Fishing for food and recreation has played a significant part in Arkansas’s history. Accounts of Hernando De Soto’s expedition mention Native Americans (possibly in northeastern Arkansas around the St. Francis River) having developed complex canals and marsh ponds for keeping fish to be caught later at a chief’s leisure. By the mid-1800s, early illustrations of Arkansas show anglers fishing from a bank with a rod and line (probably using a worm or minnow). In the 1920s and 1930s, as automobiles became more common, state parks and hatchery personnel discovered that fishermen did not hesitate to travel 200 miles or more to good fishing waters. Incidental newspaper reports began to appear about this time mentioning fly anglers traveling from Batesville (Independence County) upstream on the White River to fly-fish. By 1935, groups from Arkansas, Oklahoma, and Missouri also began gathering at the town of Norfork (Baxter County) to fly-fish the North Fork and Buffalo rivers for bass.

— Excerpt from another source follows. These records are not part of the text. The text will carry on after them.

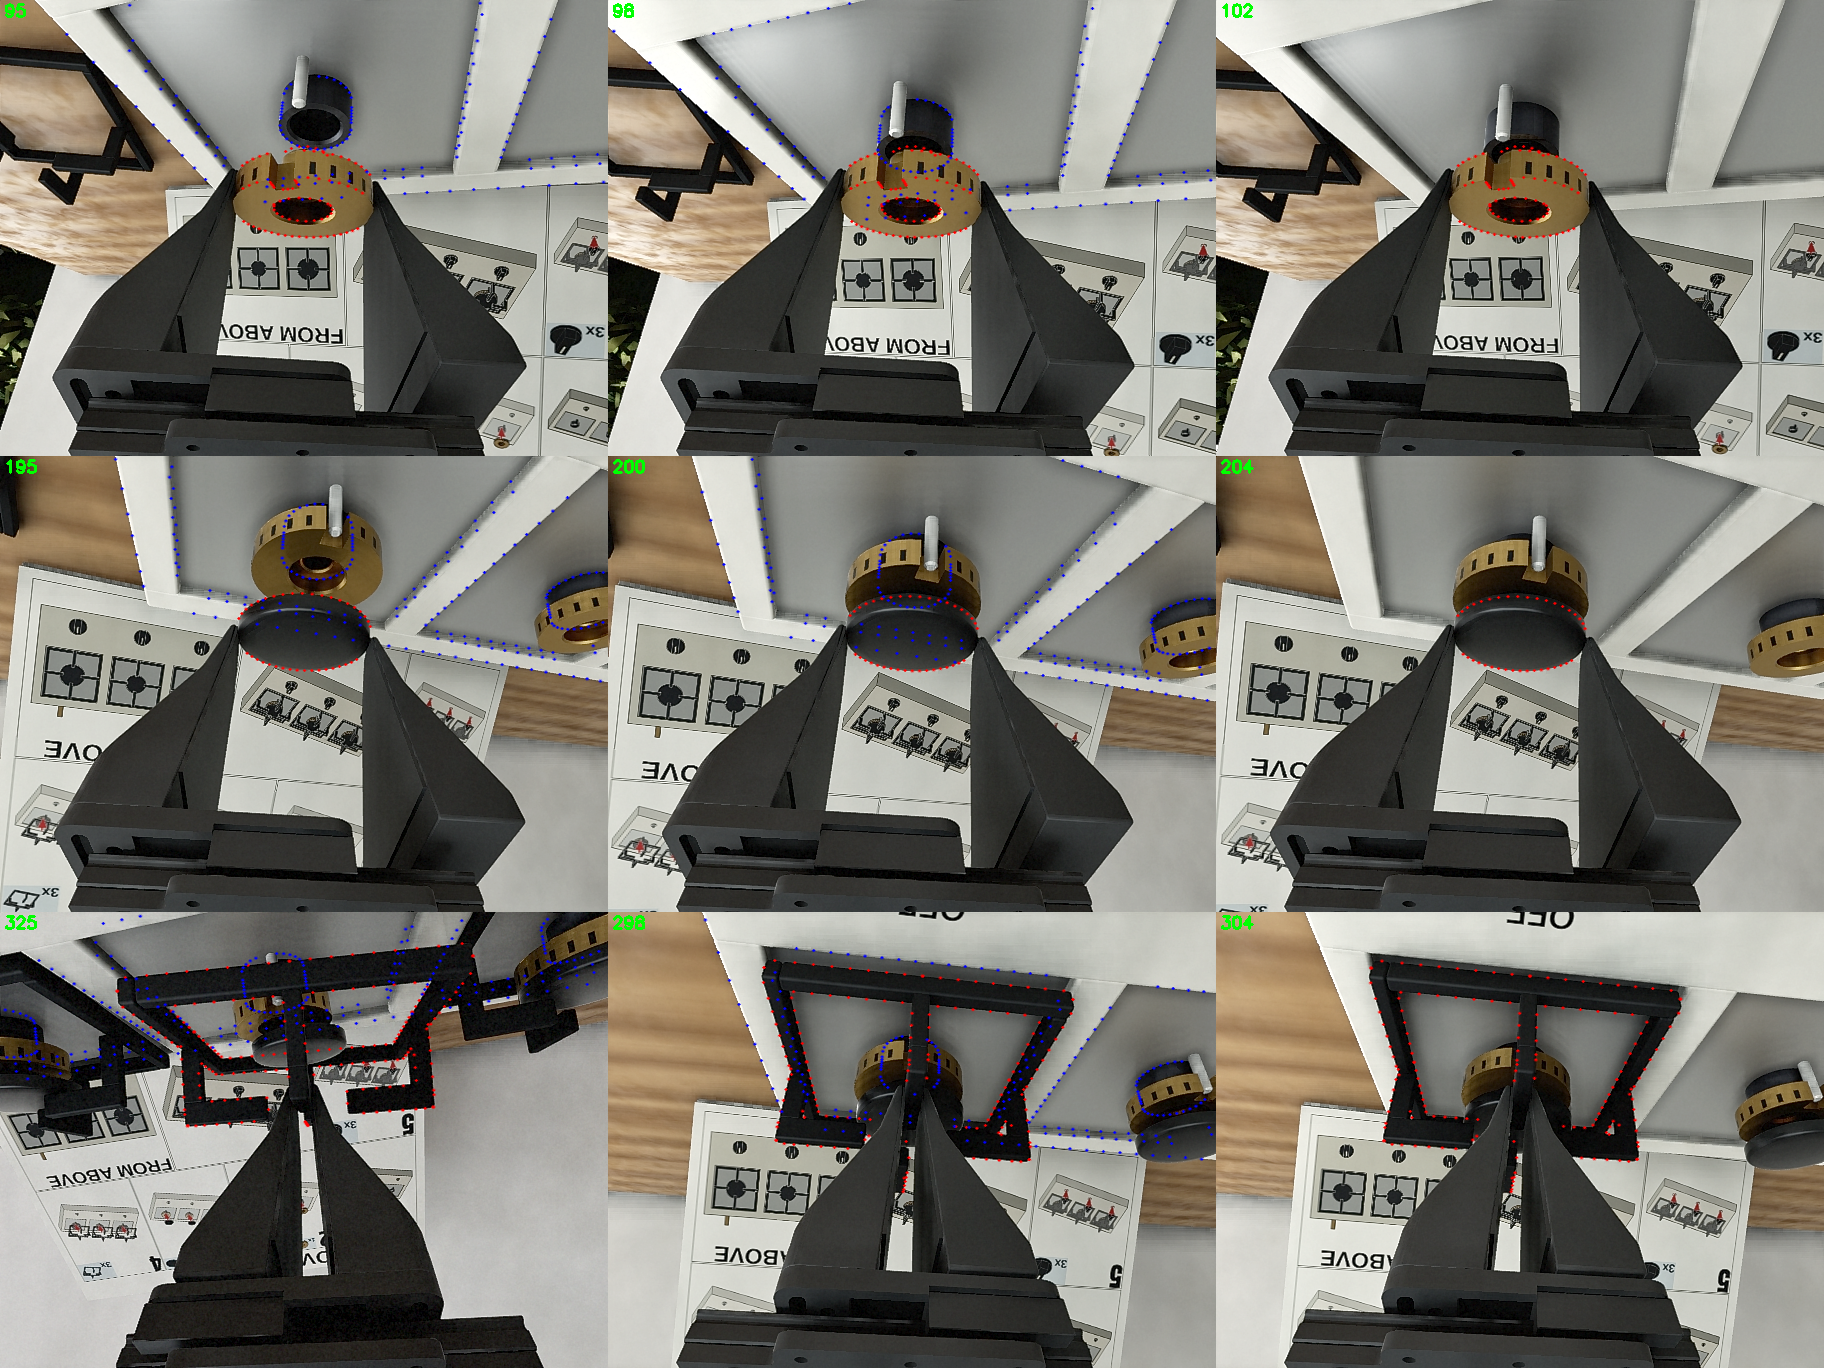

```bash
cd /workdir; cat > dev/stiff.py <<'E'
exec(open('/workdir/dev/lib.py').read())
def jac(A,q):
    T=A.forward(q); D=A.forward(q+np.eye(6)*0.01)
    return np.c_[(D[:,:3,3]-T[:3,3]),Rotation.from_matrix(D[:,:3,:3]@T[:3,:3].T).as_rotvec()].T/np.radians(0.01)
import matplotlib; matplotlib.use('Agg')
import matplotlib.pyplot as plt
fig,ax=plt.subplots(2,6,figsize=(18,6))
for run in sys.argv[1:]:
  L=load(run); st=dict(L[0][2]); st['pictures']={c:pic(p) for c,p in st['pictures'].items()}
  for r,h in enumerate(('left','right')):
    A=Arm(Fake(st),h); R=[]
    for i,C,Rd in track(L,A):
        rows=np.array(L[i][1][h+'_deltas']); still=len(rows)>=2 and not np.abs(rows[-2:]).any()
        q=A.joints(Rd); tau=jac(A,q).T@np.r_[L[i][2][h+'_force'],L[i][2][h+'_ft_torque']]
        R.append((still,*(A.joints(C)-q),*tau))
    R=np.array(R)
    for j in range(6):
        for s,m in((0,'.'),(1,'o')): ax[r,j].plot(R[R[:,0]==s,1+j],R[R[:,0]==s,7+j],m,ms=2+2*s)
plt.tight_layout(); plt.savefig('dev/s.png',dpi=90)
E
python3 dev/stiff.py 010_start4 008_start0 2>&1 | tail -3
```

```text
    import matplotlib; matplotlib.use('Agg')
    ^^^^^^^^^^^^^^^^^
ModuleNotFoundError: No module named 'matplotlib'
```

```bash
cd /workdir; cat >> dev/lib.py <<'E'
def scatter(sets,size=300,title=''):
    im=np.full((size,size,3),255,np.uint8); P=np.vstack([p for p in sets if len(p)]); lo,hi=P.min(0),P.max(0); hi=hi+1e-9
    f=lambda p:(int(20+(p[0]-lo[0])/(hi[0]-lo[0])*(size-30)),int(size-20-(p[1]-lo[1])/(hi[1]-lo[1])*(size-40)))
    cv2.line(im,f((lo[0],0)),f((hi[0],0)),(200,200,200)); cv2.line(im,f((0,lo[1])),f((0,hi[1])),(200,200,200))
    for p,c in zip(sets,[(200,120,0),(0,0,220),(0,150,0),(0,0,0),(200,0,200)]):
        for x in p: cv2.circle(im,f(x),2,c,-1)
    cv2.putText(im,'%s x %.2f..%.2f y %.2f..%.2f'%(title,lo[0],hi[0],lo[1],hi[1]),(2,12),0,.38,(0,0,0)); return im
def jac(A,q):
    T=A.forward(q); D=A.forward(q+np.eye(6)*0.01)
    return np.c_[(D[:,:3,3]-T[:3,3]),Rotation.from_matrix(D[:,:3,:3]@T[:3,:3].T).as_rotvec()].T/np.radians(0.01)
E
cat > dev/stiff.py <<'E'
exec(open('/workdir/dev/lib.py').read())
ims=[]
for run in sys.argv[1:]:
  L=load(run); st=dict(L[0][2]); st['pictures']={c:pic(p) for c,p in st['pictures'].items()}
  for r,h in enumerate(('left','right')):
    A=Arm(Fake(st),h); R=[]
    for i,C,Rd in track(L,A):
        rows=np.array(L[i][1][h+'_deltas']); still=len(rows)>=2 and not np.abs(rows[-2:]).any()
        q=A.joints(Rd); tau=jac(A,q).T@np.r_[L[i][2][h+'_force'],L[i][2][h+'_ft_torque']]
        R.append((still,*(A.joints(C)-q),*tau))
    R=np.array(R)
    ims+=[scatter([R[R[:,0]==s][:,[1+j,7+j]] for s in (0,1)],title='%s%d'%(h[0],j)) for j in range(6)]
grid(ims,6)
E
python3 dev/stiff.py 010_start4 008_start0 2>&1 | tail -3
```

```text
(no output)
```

Fly-fishing equipment during the early decades of the twentieth century was limited at first to bamboo fly rods, silk lines, and gut leaders. Between the two world wars, a steel fly rod also became available. The Pflueger Company of Akron, Ohio, introduced its first Medalist fly reel in about 1931. It was not, however, until after World War II that plastic-coated fly lines and fiberglass rods began to be made. As people began to gain leisure time and had more expendable income, the appeal of fly-fishing started to grow. Bait casting involved heavy gear, and cane poles were limited in their reach. Spinning gear was not yet available. Anglers enjoyed casting to and playing fish on light tackle with a flexible fly rod. Locally tied artificial flies at first were in short supply and consisted mostly of traditional black, brown, or grizzly hackled wets or dries, bucktail streamers, and wooden popping bugs.

The Shakespeare Company of Kalamazoo, Michigan, began to research manufacturing fiberglass rods in 1947. In 1965, it moved reel production to Fayetteville (Washington County), where it remained until 1982. Shakespeare acquired the Pflueger Company in 1966 and continued to produce the Medalist fly reel, one of the most popular fly reels in the country at the time. Graphite fly rods from a number of rod manufacturers began to appear by the mid-1970s, and they gained favor because of their lightweight and sensitive feel.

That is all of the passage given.